Des sources proches des discussions avaient indiqué lundi que le gouvernement devrait annoncer des mesures d’économies pouvant aller jusqu’à 6 milliards d’euros. La guerre au Moyen-Orient a entraîné une hausse des taux d’intérêt et donc de la charge de la dette, pour un coût actuellement « autour de 3,6 milliards d’euros », a rappelé Roland Lescure mardi.

Tout nouvelle dépense équivaudrait à « une annulation d’une dépense prévue »

Le ministre des Comptes publics David Amiel et le ministre de l’Economie Roland lors d’une réunion du comité d’alerte des finances publiques, à Paris, le 21 avril 2024 © STEPHANE DE SAKUTIN / AFP

Au total, en prenant en compte aussi l’impact de l’inflation sur les allégements de cotisations sociales et les dépenses indexées prises en charge par l’État, ou encore les dépenses liées aux armées, « le coût total de cette crise pourrait donc représenter au moins 6 milliards d’euros, à date », a détaillé Sébastien Lecornu dans son courrier aux ministres.
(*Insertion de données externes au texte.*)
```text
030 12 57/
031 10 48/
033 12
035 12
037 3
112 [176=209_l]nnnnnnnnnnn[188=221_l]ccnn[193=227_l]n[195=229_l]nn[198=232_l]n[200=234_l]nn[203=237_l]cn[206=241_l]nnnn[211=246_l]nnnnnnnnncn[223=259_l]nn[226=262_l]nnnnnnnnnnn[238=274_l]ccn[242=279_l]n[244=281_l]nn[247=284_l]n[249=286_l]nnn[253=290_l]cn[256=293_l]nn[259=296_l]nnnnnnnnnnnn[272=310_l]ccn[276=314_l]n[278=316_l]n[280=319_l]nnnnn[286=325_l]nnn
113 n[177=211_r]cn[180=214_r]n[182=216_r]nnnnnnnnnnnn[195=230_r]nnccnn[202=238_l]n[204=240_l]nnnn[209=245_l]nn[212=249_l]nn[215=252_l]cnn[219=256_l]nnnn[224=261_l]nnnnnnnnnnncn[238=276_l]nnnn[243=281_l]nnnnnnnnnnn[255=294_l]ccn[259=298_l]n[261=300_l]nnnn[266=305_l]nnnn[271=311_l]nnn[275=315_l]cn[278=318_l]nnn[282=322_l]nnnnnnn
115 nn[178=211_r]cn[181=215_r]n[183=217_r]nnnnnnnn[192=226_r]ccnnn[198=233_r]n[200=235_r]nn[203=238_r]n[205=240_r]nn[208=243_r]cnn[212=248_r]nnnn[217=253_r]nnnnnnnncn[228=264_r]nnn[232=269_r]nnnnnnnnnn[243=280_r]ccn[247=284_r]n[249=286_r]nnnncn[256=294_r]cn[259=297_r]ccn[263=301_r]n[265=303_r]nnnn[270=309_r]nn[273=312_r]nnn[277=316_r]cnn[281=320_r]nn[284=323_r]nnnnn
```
Le ministre des Comptes publics avait prévenu que « toute dépense publique nouvelle qui pourrait être rendue nécessaire par la crise » énergétique entraînerait « une annulation d’une dépense qui était prévue, à l’euro près », afin de « tenir (les) objectifs pour 2026 ». Le gouvernement a déjà annoncé 130 millions d’euros de dépenses de soutien face à la crise : 70 millions pour aider transporteurs, pêcheurs et agriculteurs, et 60 millions pour renforcer le chèque énergie.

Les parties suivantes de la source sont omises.